Todo. Todo está mal para mí. Me encantan los ejercicios de reivindicación y renombrar tradiciones para hacerlas nuestras, pero la competencia es la asesina de todas mis ganas.

Las organizadoras de esta actividad fueron muy generosas y siempre aclararon que no teníamos que terminar, que no había obligación, que se podían unir temas. Su iniciativa sigue siendo bella, pero la combinación de tiempo, premios para las que terminen y el seguimiento en redes sociales hicieron desastres en mí. Me fui al carajo. Me leí ocho libros y me envolvió una angustia atroz que aún estoy resolviendo. Y lo peor, no supe si los libros que no disfruté fueron por la presión, o los que me gustaron me gustaron de verdad. No sé, el panorama que me quedó fue el de un gran desastre que se conecta con todas esas promesas que se hace la gente en Año Nuevo. 

Siempre he pensado que competir es de machitos, y después de todo lo que he reflexionado y leído para deconstruir estos mandatos hegemónicos, no puedo comportarme como uno; mucho menos con respecto algo que quiero tanto. Competir incluso con una misma me parece un grillete innecesario en un mundo que todo el tiempo nos mide y nos exige cumplir metas. Por eso, mi plan es que no hagamos listas, que seamos críticos con lo que consumimos, pero que mejor combinemos el deseo con aquello que pensamos que nos hace falta. Es decir, no vamos a terminar todos los clásicos de la literatura en 2023; solo porque creamos que ahí tenemos una deuda. Pero si eso nos despierta curiosidad, ¿qué tal comenzar por ahí? Siempre a nuestro ritmo y sin juzgarnos.

El año pasado me leí 38 libros. Ese número no dice nada. Al alardearlo, básicamente me siento como un reguetonero mostrando un garaje lleno de carros caros.
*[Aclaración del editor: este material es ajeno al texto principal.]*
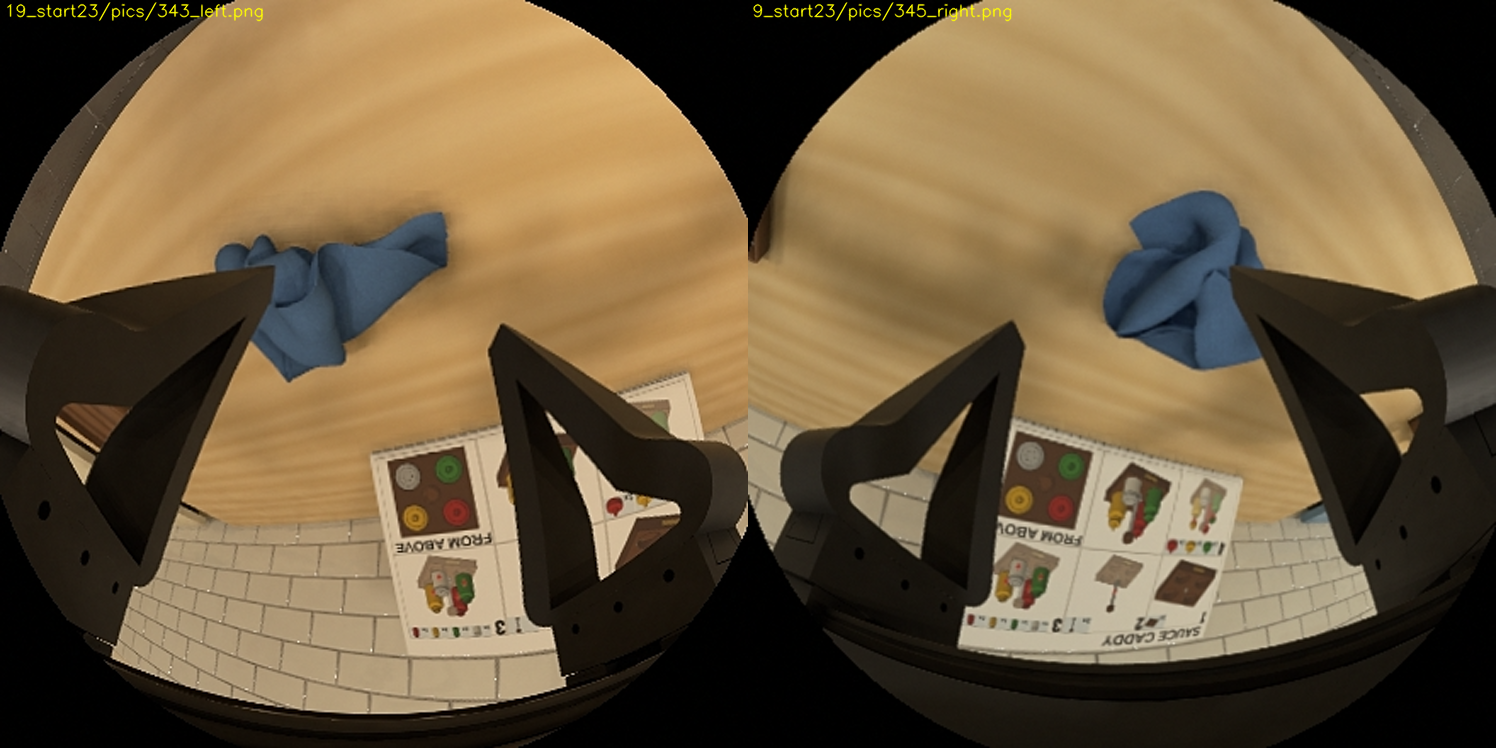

Siento que dice más analizar lo que leí y lo que no. 

De los 38, solo uno fue una novela gráfica; ninguno fue escrito por una mujer negra; leí varias novelas de formación, y creo que me saturé; leí varias memorias, de las que no me canso; cuatro ensayos y dos libros de cuentos; cinco autoras asiáticas, y no terminé La inquilina de Wildfell Hall, de Anne Brontë, que era el clásico que me había propuesto para 2022. Todo en español, a pesar de que también puedo y me gusta leer en otros idiomas.

Esas “faltas” tampoco las comparto para darme palo, sino para trazar la guía de mi deseo. También, para invitarles a que este año juguemos en contra del sesgo inconsciente y revisemos en nuestras bibliotecas -físicas o virtuales- si hay algo que nos ayude a inclinar la balanza. Yo quiero, por ejemplo, leer más novelas gráficas. Hace un año tengo Maus de Art Spielgelman, y Las tres vidas de Hannah Arendt de Ken Krimstein; podría comenzar por ahí mientras mis amigas expertas me recomiendan/prestan algunas autoras latinoamericanas. También hablé con una amiga que me había presumido su biblioteca en portugués para que hagamos trueque. Además, quiero leer más poesía, de la que sigo sin saber nada, quizás ponerme al día con algunas deudas de la literatura colombiana aprovechando que ahora tengo la Biblioteca de Escritoras Colombianas, un regalo hermoso que me hizo la Red Relata por mi trabajo con Lo que leen las amazonas. 

Podría seguir. Hay muchos antojos y regalos maravillosos esperando a ser leídos, por lo que no pienso reducir este amor a un número en Goodreads; no son los Olímpicos. Les invito a que revisemos si nuestras lecturas reflejan nuestro deseo y principios políticos y estéticos, no importa si es un solo libro por año o si empezamos varios hasta dar con el que nos enganche; al único que le sirven los libros como números es a Jeff Bezos.

Recuerden que el cuerpo de playa solo se logra llevando tu cuerpo a la playa, y que para ser lectore solo hay que leer. ¿Con qué vamos a empezar? Esta vez no vengo a darles nombres, prefiero que me cuenten y me antojen.